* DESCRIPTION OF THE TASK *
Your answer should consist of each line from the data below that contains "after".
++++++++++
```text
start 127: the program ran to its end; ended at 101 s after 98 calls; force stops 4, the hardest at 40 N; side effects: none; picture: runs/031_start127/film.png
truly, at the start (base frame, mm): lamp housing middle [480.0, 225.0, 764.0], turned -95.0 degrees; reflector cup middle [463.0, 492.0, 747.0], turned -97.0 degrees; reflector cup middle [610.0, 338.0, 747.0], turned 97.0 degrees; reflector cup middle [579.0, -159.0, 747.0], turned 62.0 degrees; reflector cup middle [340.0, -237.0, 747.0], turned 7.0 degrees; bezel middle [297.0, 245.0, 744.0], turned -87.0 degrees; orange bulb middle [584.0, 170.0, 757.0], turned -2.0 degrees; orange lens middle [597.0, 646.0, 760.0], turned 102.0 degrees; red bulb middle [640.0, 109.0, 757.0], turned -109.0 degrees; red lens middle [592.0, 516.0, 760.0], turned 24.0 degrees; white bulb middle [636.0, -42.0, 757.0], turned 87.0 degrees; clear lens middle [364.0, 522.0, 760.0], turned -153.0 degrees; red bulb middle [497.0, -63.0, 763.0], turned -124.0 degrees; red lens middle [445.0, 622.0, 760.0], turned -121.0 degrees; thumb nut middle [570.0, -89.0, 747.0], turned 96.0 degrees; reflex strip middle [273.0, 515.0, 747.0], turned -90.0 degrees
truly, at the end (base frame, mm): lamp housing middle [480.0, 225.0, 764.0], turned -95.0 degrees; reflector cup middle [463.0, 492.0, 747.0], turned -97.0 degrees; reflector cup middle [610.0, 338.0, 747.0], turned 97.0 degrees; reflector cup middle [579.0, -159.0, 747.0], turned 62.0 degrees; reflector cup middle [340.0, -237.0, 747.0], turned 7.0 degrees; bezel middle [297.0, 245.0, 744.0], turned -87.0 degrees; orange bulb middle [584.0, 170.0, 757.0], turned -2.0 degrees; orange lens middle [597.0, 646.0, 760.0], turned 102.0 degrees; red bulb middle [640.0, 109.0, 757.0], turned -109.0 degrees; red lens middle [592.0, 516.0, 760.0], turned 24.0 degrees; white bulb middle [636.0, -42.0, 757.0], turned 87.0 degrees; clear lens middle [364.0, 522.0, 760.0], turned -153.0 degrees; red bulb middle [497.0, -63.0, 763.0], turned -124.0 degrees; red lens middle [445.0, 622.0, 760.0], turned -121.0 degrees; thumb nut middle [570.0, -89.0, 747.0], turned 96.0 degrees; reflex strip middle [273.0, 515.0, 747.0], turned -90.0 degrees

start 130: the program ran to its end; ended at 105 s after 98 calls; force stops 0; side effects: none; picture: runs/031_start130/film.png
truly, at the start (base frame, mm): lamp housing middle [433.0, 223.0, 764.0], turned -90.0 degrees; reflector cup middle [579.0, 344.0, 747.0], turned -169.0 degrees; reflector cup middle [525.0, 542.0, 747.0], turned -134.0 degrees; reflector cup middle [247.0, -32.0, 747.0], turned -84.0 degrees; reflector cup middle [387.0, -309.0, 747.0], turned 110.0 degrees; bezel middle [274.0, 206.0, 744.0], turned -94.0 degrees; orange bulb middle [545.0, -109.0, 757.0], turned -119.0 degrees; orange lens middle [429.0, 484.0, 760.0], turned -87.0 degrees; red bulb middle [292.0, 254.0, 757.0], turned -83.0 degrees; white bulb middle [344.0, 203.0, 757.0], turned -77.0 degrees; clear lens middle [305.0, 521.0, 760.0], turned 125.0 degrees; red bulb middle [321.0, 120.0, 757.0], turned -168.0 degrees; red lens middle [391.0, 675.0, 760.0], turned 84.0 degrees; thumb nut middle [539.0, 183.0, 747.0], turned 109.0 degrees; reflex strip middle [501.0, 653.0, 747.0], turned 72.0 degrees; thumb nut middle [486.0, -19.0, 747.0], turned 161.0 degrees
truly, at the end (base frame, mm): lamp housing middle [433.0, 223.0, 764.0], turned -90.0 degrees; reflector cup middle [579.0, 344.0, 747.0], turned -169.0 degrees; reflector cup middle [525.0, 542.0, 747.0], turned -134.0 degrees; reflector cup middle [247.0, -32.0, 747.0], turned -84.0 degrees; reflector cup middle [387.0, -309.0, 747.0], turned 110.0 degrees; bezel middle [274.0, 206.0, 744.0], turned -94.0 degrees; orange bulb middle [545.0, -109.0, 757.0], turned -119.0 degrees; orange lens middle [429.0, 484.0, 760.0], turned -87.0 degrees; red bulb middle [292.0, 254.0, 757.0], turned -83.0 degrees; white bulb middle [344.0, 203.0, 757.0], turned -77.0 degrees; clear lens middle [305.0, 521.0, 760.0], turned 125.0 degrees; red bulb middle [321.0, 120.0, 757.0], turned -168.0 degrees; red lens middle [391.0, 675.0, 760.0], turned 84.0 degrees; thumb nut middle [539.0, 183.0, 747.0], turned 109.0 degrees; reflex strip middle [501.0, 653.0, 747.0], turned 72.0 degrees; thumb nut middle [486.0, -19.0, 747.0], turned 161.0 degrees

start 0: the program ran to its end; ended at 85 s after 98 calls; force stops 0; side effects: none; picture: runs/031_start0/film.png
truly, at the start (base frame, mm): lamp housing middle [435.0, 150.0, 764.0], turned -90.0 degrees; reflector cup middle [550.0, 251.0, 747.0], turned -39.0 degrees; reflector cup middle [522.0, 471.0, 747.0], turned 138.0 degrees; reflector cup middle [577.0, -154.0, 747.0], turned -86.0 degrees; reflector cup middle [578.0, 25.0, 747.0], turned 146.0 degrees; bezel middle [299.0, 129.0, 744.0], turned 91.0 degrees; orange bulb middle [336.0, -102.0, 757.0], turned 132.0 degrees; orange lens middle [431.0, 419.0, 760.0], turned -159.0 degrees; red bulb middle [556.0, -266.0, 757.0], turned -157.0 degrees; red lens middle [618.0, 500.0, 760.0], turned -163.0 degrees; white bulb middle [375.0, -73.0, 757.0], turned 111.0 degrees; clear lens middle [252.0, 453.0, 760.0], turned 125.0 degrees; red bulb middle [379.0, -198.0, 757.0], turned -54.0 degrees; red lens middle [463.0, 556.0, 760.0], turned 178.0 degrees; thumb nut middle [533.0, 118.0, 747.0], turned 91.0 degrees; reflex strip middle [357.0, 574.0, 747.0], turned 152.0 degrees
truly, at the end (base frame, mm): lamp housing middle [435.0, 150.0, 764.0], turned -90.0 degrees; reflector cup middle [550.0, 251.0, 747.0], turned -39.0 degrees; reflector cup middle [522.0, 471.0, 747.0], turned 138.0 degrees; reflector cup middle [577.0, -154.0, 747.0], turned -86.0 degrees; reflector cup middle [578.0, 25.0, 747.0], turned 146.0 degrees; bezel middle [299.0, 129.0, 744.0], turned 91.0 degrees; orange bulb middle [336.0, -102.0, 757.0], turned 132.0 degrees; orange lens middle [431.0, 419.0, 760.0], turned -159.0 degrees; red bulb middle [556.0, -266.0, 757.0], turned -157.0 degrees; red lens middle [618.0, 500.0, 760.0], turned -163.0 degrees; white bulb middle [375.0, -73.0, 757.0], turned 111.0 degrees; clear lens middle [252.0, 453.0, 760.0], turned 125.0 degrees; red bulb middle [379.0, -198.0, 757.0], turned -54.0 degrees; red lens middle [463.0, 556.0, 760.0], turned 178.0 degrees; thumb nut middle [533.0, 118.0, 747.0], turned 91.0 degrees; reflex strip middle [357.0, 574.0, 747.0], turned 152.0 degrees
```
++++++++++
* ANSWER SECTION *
start 127: the program ran to its end; ended at 101 s after 98 calls; force stops 4, the hardest at 40 N; side effects: none; picture: runs/031_start127/film.png
start 130: the program ran to its end; ended at 105 s after 98 calls; force stops 0; side effects: none; picture: runs/031_start130/film.png
start 0: the program ran to its end; ended at 85 s after 98 calls; force stops 0; side effects: none; picture: runs/031_start0/film.png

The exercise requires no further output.